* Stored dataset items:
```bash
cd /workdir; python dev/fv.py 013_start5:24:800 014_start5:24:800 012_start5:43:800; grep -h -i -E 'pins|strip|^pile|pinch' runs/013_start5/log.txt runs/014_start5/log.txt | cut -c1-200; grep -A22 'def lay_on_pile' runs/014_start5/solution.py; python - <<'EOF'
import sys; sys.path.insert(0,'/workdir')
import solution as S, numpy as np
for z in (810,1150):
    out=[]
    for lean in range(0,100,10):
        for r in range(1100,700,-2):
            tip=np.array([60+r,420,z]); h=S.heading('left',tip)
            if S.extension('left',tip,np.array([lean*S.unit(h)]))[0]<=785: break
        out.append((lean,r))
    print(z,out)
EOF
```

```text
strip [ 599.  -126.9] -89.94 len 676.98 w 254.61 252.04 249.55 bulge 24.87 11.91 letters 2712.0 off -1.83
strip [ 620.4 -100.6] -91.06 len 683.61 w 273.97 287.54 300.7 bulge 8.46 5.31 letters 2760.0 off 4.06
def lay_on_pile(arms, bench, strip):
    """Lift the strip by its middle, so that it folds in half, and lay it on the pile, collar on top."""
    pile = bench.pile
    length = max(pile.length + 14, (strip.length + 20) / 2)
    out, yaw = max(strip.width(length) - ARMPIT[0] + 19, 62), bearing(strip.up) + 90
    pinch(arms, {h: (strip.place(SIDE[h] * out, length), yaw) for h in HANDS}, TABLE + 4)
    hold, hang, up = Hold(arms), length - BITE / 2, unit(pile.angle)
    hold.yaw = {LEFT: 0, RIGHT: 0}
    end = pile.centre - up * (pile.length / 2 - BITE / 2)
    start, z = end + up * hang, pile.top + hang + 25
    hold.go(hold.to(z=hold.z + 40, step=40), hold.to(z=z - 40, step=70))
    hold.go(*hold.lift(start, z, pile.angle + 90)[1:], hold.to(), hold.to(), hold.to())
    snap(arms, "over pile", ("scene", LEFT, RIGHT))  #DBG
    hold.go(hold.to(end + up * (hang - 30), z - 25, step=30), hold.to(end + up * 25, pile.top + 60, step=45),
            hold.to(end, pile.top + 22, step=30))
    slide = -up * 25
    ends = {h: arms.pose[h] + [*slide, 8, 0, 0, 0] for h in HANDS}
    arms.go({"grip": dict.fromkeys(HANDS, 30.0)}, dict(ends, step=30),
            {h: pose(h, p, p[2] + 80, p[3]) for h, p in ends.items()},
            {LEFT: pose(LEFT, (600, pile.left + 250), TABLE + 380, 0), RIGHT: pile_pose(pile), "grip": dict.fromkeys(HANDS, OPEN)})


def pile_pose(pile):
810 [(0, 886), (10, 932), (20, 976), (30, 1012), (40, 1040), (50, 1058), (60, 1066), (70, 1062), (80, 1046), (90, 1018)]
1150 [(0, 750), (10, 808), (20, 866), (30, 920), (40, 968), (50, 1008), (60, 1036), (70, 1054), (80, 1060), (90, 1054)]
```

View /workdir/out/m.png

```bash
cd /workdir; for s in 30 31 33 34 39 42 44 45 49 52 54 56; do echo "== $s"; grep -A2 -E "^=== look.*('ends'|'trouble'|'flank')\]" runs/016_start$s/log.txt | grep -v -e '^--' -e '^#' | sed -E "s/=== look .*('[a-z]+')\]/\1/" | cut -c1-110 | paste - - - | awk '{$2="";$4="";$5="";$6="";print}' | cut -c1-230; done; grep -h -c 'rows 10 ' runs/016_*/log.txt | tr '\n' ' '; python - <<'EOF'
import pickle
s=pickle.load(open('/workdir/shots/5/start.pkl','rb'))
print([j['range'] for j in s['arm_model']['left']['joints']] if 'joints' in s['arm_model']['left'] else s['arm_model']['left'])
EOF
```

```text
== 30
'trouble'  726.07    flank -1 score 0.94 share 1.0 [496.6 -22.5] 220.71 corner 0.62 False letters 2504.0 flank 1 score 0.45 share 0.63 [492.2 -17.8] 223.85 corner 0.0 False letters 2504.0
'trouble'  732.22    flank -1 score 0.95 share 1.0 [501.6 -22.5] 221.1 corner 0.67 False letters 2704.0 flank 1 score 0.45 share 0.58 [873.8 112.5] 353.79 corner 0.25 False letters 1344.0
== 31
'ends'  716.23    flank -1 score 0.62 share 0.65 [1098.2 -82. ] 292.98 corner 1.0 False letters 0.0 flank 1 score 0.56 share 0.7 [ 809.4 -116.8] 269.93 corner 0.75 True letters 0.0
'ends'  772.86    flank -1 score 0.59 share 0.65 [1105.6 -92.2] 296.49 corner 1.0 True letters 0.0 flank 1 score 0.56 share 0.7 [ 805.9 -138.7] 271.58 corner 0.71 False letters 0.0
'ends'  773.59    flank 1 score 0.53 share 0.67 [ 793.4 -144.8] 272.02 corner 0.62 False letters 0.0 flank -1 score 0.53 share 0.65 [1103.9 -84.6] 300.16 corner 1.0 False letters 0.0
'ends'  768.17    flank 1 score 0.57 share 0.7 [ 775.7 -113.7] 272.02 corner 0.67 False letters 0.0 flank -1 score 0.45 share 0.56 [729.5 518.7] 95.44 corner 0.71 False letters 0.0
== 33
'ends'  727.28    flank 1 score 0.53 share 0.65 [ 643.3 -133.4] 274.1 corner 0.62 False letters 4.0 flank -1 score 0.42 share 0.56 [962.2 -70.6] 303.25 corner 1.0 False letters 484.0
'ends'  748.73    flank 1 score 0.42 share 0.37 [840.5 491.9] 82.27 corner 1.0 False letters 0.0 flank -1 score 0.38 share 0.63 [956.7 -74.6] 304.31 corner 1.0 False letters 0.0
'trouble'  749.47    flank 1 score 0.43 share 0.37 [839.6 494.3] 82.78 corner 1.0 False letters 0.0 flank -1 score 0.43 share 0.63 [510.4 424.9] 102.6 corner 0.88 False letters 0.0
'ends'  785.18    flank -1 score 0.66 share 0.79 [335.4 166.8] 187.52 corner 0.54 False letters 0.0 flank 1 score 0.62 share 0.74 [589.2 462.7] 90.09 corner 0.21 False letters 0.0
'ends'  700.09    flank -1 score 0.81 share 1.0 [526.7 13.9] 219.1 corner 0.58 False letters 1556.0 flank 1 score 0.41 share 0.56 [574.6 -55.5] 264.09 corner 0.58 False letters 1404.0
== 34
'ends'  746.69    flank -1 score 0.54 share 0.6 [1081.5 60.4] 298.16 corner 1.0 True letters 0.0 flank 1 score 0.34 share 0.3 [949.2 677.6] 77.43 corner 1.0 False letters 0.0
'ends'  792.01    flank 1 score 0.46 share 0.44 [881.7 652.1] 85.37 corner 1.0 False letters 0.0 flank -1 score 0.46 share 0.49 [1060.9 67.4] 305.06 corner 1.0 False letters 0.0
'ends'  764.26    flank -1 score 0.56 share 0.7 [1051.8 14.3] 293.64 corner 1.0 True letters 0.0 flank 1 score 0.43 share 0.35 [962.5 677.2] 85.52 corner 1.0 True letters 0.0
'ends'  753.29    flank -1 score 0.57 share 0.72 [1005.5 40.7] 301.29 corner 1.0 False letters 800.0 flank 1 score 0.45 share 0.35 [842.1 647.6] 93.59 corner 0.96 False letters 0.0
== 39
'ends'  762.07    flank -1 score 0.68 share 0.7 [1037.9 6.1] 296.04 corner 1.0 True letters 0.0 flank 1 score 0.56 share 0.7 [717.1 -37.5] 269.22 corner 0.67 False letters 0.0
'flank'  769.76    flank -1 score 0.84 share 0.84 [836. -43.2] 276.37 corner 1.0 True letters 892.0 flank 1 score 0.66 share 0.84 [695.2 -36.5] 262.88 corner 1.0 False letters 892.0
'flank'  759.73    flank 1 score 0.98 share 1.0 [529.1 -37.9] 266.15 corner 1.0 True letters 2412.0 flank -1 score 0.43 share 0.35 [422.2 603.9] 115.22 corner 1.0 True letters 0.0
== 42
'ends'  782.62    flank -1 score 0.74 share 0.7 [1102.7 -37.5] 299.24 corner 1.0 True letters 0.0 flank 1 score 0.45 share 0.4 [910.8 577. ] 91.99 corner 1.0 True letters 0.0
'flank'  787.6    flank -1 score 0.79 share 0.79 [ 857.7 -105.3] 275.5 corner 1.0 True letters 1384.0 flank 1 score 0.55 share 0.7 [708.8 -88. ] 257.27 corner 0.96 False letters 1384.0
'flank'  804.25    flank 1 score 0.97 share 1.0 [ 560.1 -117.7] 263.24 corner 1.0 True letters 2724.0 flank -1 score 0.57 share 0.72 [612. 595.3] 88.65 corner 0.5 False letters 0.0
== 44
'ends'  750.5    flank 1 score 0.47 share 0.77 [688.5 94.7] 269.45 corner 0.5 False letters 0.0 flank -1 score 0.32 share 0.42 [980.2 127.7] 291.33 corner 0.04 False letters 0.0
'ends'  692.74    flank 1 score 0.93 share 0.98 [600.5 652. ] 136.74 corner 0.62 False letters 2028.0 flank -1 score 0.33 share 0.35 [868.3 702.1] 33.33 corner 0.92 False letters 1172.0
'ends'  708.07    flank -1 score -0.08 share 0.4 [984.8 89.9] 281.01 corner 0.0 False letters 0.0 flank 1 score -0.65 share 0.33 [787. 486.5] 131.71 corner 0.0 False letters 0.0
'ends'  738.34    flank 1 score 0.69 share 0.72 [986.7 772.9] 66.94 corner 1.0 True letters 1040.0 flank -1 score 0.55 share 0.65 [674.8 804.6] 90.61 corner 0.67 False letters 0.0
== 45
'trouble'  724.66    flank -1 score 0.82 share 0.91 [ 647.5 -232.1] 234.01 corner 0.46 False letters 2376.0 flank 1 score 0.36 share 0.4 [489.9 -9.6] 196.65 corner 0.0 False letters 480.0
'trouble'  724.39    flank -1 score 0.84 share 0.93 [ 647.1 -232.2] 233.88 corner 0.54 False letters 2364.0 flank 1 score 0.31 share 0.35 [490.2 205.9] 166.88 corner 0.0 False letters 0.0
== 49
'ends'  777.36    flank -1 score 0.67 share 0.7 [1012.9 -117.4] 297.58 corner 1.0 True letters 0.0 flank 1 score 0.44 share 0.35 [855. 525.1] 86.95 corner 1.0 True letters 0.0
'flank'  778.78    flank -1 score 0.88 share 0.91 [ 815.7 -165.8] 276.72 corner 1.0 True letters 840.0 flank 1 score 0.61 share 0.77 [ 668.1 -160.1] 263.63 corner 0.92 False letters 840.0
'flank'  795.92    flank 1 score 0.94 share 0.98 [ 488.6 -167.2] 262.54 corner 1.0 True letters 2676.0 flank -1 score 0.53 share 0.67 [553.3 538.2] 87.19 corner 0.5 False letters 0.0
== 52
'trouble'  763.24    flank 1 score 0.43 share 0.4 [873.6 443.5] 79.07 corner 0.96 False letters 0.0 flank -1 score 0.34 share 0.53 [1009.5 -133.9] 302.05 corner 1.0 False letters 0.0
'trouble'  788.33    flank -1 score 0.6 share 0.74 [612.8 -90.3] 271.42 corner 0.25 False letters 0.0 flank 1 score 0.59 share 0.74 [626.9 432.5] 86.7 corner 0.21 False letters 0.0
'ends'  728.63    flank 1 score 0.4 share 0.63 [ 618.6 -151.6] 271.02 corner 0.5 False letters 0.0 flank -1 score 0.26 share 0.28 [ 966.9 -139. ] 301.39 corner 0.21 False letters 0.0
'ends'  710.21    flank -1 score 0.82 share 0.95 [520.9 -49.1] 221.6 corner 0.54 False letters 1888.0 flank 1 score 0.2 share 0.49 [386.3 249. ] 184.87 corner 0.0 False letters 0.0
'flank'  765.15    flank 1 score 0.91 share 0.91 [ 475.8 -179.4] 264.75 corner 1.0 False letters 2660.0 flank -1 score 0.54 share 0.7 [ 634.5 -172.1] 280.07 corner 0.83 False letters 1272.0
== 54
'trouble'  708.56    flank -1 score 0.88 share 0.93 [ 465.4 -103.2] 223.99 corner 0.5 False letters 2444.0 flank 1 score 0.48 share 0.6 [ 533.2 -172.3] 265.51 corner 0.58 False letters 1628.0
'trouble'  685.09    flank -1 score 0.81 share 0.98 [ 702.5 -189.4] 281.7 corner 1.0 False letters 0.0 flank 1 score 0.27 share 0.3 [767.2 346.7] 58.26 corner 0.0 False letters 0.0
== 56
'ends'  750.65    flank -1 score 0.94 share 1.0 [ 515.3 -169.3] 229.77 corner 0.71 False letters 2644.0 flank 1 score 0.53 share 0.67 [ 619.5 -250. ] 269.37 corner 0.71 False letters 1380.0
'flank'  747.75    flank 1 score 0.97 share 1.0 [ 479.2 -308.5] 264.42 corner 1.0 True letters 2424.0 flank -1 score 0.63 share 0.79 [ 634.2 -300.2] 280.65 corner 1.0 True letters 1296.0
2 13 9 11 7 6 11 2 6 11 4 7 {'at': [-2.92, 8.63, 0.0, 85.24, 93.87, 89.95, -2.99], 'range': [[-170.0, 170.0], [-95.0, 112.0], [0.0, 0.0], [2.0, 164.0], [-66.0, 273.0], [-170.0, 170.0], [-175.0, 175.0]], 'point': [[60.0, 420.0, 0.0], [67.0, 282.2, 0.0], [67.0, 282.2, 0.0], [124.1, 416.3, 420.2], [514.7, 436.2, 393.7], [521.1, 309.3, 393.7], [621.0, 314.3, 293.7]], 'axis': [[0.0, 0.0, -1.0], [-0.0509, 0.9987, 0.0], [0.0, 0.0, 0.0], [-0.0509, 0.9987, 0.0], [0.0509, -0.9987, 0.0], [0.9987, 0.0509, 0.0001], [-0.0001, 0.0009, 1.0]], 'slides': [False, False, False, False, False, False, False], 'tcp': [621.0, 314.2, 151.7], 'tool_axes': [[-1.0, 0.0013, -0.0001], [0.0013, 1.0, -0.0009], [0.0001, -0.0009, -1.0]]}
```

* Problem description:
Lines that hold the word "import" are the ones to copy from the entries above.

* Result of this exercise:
import sys; sys.path.insert(0,'/workdir')
import solution as S, numpy as np
import pickle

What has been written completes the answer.